Stewart had conceived of the hotel on Jamaica’s rustic and undeveloped south coast as another opportunity to spur development and provide jobs for Jamaicans. But his dream rapidly became a nightmare when construction of the hotel went awry, with delays, defects and eventually a US$43-million cost overrun over which Gorstew had sued the then Vin Lawrence-run UDC to recover money lost and reputation damaged.
In its statement published in today’s newspaper, Gorstew addressed the issue of the cost overruns as well as the US$40-million which it has offered to acquire the hotel but which has been the subject of controversy.

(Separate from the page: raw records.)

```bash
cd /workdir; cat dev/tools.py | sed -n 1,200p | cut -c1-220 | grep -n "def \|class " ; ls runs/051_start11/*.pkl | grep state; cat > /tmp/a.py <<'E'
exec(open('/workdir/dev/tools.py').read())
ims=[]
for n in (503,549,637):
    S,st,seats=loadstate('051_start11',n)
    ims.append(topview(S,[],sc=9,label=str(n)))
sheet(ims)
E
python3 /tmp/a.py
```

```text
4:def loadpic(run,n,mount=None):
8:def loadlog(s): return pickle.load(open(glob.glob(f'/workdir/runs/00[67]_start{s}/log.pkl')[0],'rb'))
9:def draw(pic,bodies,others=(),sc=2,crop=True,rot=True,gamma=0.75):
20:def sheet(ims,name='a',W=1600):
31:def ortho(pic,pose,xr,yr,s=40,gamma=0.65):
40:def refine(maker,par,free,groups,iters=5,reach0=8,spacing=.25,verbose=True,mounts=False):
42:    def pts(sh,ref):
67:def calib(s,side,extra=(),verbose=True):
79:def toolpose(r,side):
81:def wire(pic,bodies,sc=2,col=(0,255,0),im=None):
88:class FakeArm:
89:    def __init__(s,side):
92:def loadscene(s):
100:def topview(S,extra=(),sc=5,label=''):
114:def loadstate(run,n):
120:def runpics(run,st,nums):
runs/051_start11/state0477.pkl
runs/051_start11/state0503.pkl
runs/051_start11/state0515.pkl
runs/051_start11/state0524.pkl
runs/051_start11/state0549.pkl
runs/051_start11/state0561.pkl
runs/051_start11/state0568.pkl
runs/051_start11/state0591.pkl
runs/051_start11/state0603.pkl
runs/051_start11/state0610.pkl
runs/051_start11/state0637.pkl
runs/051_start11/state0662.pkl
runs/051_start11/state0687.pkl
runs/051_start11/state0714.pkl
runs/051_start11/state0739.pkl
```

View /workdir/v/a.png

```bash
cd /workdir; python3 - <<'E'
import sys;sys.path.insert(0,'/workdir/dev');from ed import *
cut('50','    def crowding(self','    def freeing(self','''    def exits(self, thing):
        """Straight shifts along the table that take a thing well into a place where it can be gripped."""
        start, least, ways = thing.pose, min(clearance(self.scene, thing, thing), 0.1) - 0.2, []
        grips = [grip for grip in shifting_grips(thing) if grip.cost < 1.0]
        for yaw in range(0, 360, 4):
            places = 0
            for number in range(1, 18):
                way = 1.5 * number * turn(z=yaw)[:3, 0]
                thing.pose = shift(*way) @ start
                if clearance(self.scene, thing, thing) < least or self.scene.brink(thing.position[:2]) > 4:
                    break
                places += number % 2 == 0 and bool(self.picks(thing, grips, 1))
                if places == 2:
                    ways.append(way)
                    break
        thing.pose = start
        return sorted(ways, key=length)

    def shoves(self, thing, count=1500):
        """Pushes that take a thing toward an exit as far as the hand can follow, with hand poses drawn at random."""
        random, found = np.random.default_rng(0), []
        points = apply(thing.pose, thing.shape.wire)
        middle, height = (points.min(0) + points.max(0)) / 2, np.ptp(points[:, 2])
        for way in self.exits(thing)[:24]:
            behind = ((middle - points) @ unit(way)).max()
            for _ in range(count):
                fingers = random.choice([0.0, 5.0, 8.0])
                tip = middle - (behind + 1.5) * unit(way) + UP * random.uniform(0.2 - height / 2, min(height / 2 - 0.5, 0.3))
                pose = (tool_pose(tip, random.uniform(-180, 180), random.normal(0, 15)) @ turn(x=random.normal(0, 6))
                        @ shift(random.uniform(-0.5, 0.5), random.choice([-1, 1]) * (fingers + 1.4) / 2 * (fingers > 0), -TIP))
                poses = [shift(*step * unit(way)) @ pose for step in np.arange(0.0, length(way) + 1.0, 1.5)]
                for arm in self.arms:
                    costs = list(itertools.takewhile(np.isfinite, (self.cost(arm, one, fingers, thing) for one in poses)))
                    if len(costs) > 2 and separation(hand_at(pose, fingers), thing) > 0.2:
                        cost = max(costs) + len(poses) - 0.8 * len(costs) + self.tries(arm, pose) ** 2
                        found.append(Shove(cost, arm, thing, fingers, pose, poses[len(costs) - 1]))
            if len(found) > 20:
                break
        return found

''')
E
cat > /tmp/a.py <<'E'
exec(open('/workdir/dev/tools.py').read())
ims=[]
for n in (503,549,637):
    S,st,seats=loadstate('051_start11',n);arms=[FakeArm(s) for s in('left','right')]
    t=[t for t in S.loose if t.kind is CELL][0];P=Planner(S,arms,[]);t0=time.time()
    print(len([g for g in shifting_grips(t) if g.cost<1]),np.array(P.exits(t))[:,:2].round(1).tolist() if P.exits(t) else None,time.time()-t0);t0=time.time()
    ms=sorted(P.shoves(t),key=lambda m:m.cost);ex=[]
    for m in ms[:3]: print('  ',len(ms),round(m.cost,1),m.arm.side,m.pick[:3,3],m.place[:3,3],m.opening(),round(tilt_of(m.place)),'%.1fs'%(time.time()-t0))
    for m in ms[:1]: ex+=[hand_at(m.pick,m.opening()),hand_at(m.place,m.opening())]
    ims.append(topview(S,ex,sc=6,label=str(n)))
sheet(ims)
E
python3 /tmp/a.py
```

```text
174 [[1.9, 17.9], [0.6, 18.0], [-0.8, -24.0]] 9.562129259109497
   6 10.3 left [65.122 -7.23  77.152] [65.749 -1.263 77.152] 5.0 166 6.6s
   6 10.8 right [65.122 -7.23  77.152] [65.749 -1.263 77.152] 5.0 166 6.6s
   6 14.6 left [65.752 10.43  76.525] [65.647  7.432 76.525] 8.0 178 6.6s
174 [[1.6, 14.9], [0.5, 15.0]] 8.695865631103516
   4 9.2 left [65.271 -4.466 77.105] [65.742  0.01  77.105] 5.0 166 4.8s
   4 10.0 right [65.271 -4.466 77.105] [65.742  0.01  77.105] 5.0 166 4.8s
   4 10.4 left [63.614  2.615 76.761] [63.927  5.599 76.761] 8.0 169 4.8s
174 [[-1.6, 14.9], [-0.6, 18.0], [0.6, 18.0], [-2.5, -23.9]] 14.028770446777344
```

“In early 2009 ANDCO requested a valuation report from Ernst & Young so that the market value of the resort would be reflected in the audited financial statements,” the company said. “The report, dated October 2009, stated that the market value of the hotel was US$52 million.
“However, on December 4, 2009 ANDCO issued a draft Memorandum of Understanding (MOU) which contemplated a sale of the hotel and its Furniture Fittings & Equipment (FF&E) to Gorstew for a purchase price comprised of three elements:
a. $74 million for the hotel and FF&E;
b. Assumption of the equivalent amount of existing third-party Loans;
c. Abandonment by Gorstew of certain arbitration claims including a claim for US$28 million for damages relating to opening the hotel in an incomplete manner.”
Gorstew said it rejected the MOU, which was effectively 42 per cent more than the Ernst & Young valuation and, in addition, required Gorstew to abandon its US$28-million claim. The company said that in order to continue the negotiations “in an orderly and professional manner”, Williams was appointed as the ‘facilitator’, whose primary objective was to negotiate the sale of the hotel at a fair market value, taking all issues of the parties into account as well as the Ernst & Young valuation of US$52 million.
“Gorstew objected to the US$52 million on the basis that it did not take into account the landlord’s obligations for annual expenditure for:
a. Property insurance; and
b. FF&E reserves to provide for cyclical upgrading of the hotel facilities.
The company said that Ernst & Young subsequently amended the valuation to account for the landlord costs and reissued the report, stating the market value as US$40.2 million.
But Gorstew said it objected to that valuation on the basis that the forecast hotel revenues used to determine the market value were substantially higher than what the hotel had historically earned and were completely out of step with the Sandals forecasts.
The company also said that the Ernst & Young valuation ignored the fact that the Jamaican hotel industry was struggling with the worldwide recession and had to heavily discount room rates in order to get bookings.
However, Gorstew said that in the protracted negotiations with Williams, it agreed to proceed with the purchase of the hotel for US$40 million and to accept a vendor’s mortgage of US$32.5 million being offered at an interest rate of six per cent which was substantially above Sandals’ existing loans of four per cent and below.
“Gorstew made the concession in the interest of moving forward and protecting the Sandals brand against the impact of a further delay
concluding the sale of property,” the company said.